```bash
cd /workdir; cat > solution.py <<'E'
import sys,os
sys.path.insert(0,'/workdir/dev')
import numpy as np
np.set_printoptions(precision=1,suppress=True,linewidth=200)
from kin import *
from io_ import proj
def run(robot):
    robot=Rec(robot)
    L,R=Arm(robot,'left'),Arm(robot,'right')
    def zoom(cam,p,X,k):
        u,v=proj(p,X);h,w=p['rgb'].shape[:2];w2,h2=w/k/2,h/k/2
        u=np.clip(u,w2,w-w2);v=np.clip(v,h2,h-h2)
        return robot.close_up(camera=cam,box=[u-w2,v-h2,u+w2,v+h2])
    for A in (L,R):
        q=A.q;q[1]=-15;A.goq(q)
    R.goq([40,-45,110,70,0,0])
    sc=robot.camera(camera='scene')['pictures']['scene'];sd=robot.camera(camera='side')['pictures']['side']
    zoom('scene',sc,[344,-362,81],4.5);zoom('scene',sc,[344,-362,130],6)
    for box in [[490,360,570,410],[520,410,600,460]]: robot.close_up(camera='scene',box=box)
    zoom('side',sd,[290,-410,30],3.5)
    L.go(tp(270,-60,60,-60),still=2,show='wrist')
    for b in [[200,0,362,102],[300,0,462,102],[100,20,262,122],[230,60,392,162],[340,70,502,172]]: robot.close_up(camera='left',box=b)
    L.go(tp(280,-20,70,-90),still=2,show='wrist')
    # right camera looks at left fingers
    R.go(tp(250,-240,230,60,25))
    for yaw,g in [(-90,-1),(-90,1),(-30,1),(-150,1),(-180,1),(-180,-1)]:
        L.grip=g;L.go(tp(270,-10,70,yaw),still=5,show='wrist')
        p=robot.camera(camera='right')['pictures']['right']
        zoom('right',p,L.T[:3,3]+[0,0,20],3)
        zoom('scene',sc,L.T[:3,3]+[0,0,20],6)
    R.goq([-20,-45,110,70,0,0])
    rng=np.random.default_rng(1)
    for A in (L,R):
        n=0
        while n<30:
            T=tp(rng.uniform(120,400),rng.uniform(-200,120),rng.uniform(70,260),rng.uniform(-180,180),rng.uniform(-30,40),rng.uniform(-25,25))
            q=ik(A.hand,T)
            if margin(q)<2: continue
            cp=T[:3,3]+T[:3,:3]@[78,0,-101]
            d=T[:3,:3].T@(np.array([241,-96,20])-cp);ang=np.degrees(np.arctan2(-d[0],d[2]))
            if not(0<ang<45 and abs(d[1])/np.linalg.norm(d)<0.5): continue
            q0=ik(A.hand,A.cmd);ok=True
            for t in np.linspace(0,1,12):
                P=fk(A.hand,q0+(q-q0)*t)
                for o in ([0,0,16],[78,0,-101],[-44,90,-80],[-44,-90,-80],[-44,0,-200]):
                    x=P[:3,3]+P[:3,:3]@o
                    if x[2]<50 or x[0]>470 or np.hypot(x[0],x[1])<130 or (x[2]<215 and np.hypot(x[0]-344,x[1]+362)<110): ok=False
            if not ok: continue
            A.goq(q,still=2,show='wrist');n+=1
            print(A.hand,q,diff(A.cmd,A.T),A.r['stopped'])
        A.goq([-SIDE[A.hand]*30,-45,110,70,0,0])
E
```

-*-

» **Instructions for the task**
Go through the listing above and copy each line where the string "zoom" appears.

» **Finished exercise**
    def zoom(cam,p,X,k):
    zoom('scene',sc,[344,-362,81],4.5);zoom('scene',sc,[344,-362,130],6)
    zoom('side',sd,[290,-410,30],3.5)
        zoom('right',p,L.T[:3,3]+[0,0,20],3)
        zoom('scene',sc,L.T[:3,3]+[0,0,20],6)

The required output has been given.